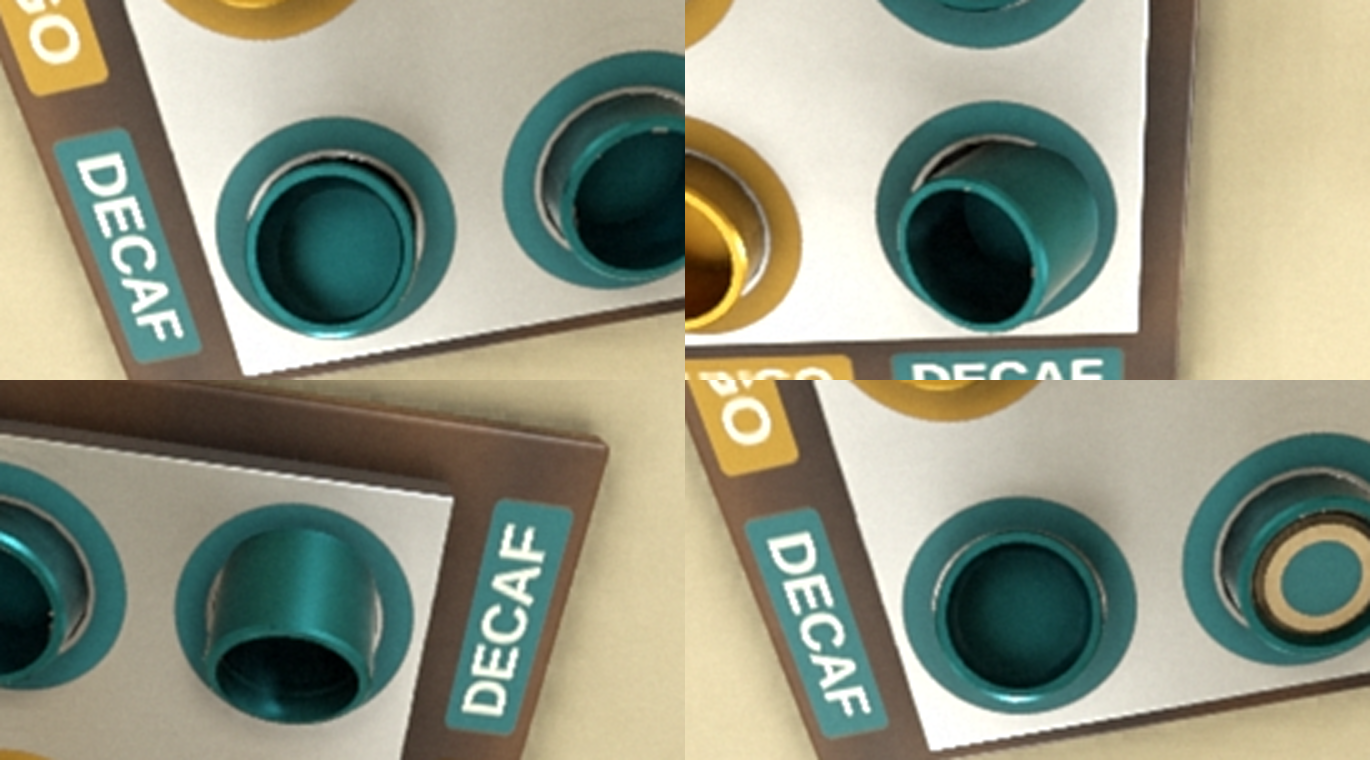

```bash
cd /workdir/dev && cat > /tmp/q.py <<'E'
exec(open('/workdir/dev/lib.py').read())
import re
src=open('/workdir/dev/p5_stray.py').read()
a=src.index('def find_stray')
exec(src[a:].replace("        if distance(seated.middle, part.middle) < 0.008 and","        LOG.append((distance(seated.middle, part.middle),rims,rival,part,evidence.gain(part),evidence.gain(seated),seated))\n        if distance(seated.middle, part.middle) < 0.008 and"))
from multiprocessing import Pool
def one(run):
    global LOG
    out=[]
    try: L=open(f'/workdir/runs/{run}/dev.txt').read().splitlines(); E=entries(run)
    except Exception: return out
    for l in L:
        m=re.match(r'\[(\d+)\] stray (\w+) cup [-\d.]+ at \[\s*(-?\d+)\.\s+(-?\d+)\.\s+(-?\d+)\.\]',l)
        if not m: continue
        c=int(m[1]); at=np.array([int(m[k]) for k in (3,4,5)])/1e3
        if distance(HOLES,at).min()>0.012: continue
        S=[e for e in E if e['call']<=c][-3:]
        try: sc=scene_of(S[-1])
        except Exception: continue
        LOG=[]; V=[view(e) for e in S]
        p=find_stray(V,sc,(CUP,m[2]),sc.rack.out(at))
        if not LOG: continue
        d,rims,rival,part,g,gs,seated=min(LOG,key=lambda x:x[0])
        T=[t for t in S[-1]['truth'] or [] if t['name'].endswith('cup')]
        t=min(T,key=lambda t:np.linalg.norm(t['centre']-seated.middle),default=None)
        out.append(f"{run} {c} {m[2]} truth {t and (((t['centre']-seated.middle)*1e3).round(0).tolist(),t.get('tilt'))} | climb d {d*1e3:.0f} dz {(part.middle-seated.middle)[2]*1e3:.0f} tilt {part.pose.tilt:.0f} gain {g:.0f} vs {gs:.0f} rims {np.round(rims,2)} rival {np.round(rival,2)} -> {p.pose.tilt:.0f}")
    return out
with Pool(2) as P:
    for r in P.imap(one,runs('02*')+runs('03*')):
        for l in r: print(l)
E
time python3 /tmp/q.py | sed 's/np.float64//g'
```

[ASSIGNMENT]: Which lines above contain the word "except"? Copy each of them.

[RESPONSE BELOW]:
    except Exception: return out
        except Exception: continue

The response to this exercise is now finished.